HERC Seminar: Rise or fall in equality? The dynamics of inequality measures
Sanghamitra Bandyopadhyay, Queen Mary University of London
Tuesday, 28 January 2020, 12pm to 1pm
Seminar room 0, Big Data Institute, Old Road Campus, OX3 7LF
There has been a rise in the number of studies that study long term trends in income inequality. In this paper, I highlight that for time dependent analyses there are many inequality measures that may not be suited, since many measures are estimated relative to the average (income).
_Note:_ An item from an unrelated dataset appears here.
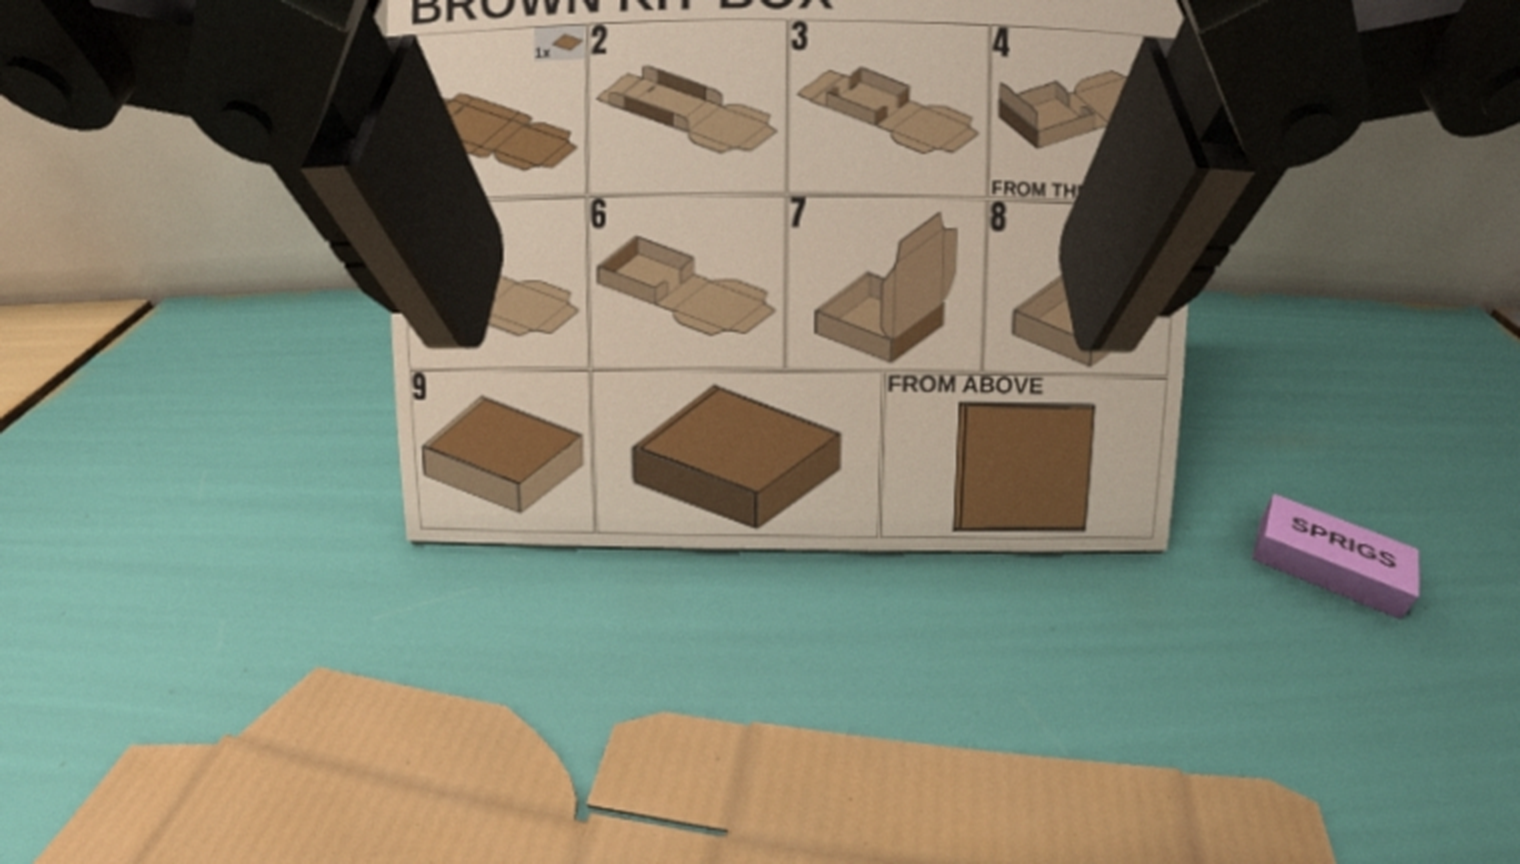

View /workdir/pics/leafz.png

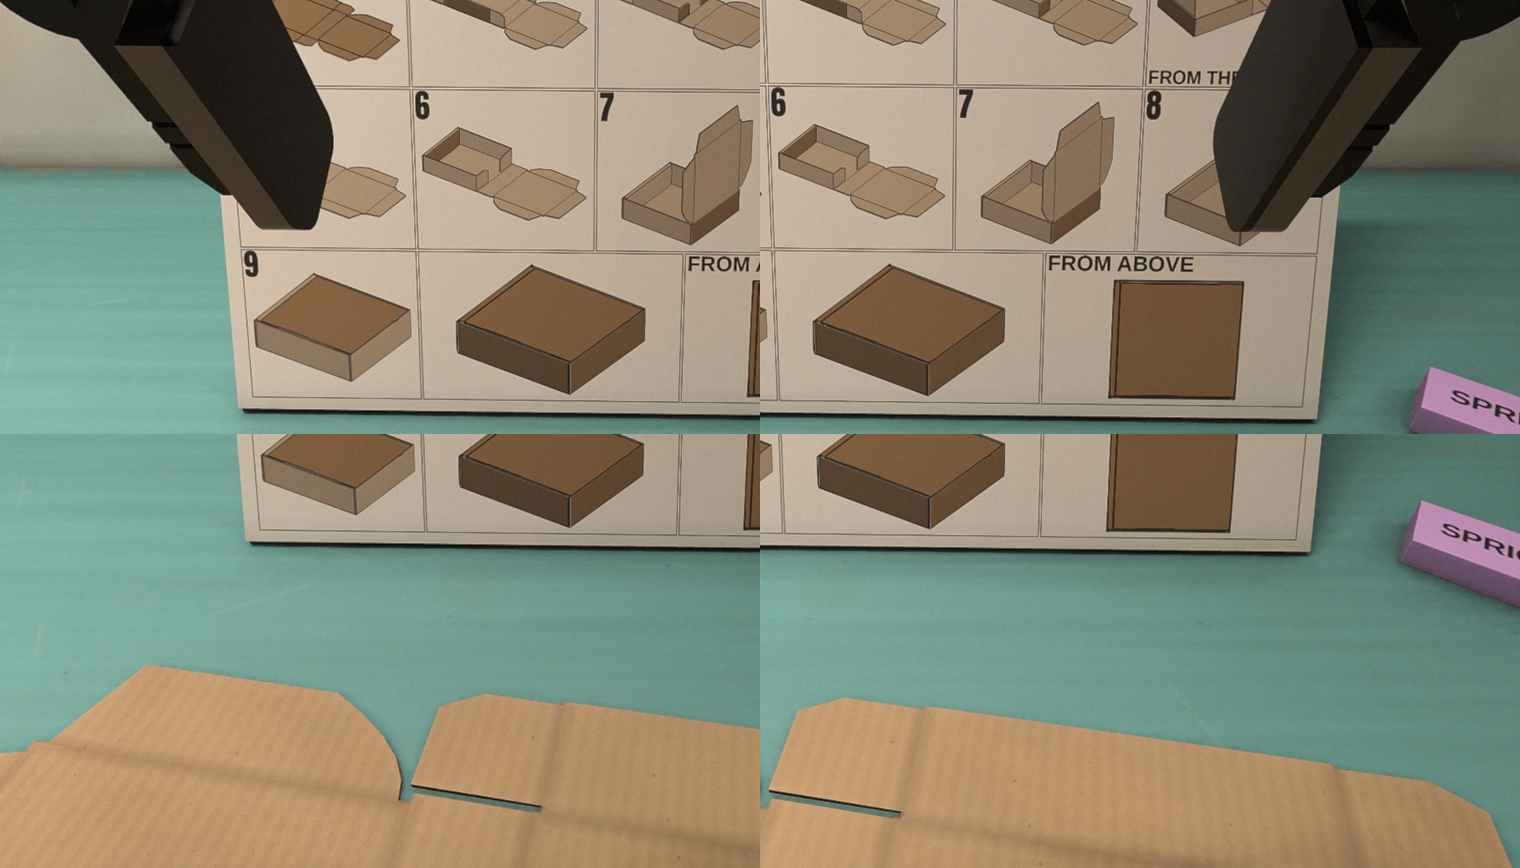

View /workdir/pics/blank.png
To illustrate this problem I put together a new dataset of 18 inequality measures for 34 countries for 100 years using mortality (by age) distributions as a proxy for income distributions. I then model the time series of these inequality measures as a fractionally integrated process and find that there are more countries that have mean-reverting and stationary absolute inequality measures than relative measures. A panel regression application estimating the relationship between inequality and economic growth using GMM panel regression methods shows that regression models that use mean-reverting or stationary inequality measures have a more stable relationship between inequality and growth. To further investigate the time dependent properties of these inequality measures, I estimate impulse response functions to observe the effect of a shock in GDP on the inequality measures. The effect of the shock dissipates about 10 years earlier for absolute measures than for relative measures. Tests for volatility in the temporal distribution of the inequality measures also strikingly reveal that measures with volatility clustering around the mean are also not mean-reverting or stationary, and slow to converge in the impulse response functions.